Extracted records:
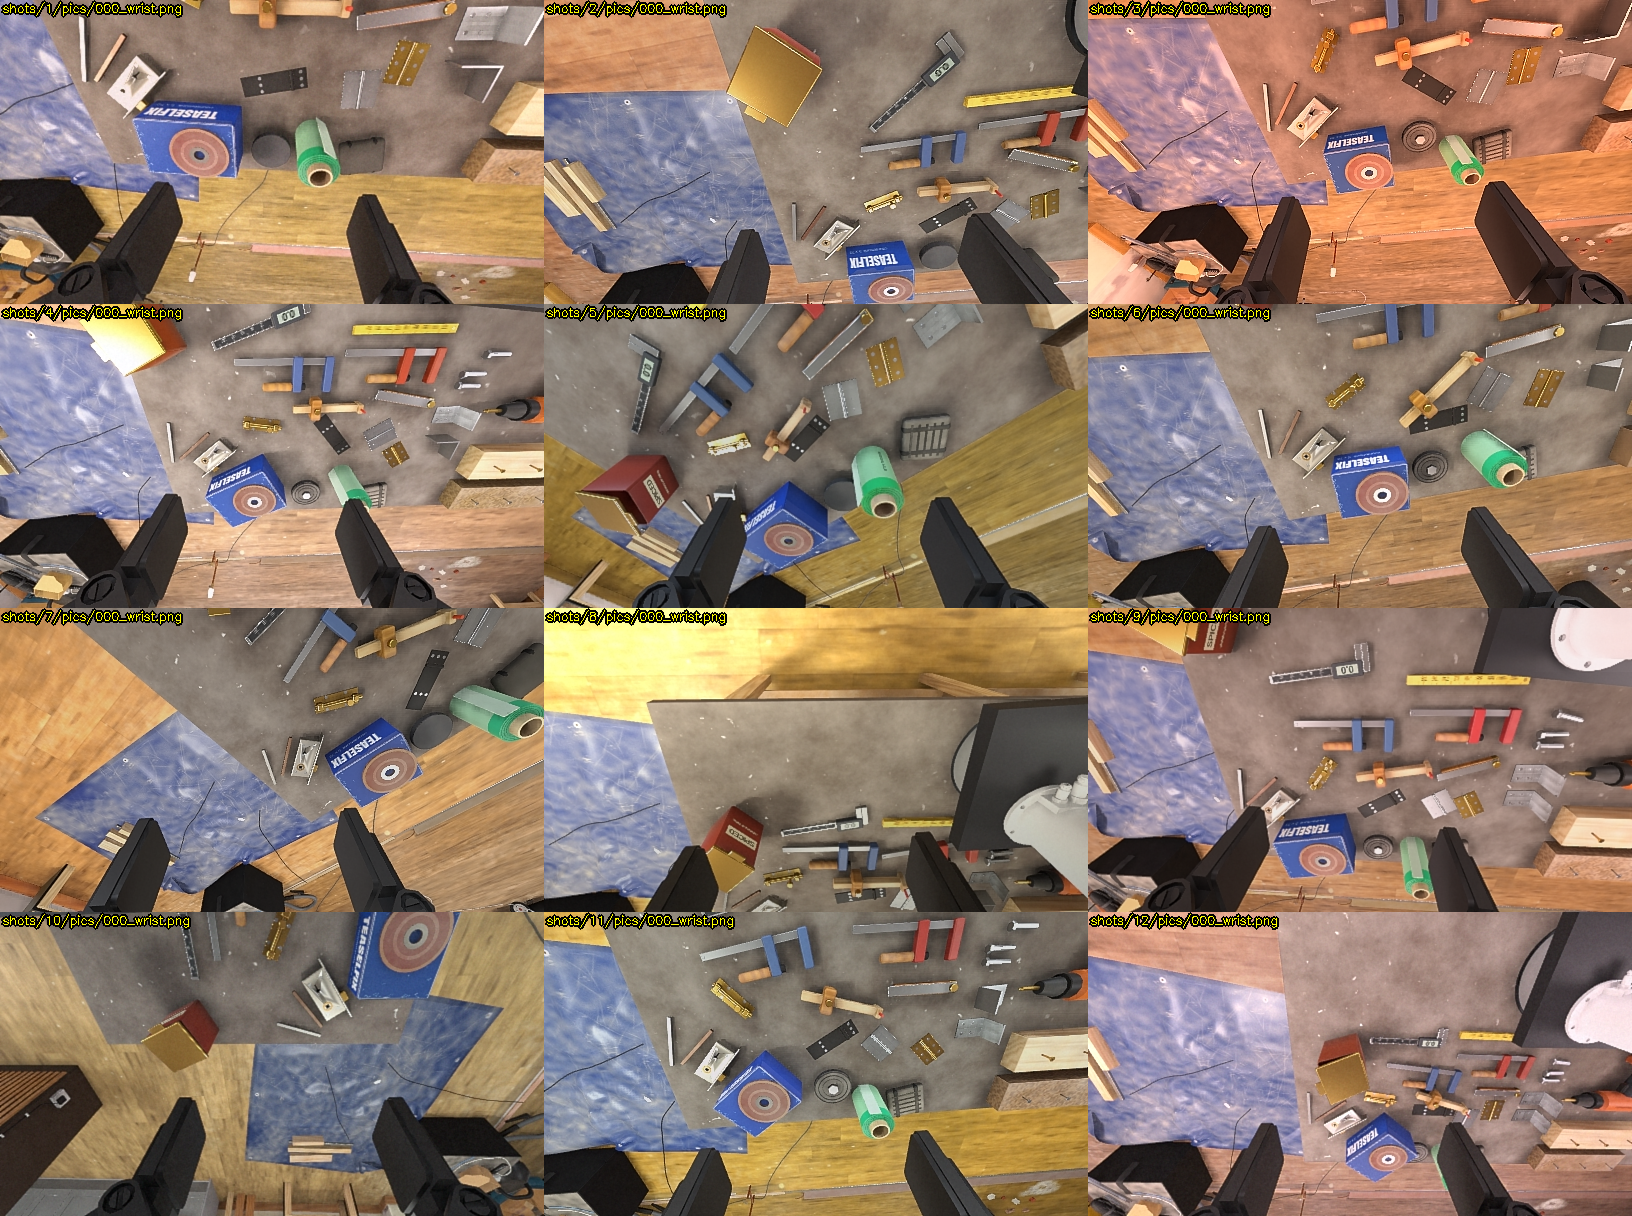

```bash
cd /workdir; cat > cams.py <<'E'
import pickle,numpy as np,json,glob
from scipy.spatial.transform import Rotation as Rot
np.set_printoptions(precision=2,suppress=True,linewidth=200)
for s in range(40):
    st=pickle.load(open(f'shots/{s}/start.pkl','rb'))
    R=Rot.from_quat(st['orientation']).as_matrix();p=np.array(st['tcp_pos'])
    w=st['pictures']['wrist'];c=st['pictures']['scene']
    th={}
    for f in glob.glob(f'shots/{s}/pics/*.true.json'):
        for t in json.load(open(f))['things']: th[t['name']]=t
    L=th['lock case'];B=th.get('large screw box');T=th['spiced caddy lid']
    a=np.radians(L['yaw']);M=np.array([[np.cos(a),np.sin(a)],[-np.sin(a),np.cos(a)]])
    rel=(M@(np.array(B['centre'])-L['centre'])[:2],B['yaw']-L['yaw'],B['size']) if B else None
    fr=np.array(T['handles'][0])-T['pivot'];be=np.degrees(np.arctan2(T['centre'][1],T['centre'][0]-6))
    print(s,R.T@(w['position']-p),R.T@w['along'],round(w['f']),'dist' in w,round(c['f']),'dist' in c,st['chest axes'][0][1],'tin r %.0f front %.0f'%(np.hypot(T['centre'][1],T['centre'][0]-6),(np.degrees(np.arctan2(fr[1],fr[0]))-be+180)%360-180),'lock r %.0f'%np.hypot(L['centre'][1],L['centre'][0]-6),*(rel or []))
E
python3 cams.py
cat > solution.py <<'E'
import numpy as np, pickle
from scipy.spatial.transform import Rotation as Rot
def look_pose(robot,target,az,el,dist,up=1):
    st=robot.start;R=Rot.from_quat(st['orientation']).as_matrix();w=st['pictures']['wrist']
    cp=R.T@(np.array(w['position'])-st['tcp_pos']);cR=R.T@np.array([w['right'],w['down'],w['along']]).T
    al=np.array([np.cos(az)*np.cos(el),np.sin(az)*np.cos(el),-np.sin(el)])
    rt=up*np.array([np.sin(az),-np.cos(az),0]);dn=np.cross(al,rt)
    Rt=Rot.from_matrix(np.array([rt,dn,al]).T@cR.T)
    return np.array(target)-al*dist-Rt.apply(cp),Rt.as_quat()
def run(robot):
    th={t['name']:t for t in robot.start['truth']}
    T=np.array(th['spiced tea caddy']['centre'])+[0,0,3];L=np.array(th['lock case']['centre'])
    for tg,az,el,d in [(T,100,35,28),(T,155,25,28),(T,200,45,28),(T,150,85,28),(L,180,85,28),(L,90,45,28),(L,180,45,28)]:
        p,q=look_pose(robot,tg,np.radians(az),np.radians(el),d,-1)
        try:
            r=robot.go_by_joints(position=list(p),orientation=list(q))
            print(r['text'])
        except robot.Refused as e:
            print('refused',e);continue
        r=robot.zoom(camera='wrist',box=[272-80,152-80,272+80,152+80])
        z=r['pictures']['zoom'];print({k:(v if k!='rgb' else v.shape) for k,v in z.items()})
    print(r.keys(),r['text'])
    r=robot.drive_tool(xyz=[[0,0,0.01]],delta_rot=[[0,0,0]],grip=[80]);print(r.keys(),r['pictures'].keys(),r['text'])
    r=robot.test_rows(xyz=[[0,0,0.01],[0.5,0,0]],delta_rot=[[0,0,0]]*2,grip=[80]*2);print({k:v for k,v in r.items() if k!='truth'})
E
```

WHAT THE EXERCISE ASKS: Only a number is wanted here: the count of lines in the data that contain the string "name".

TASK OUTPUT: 2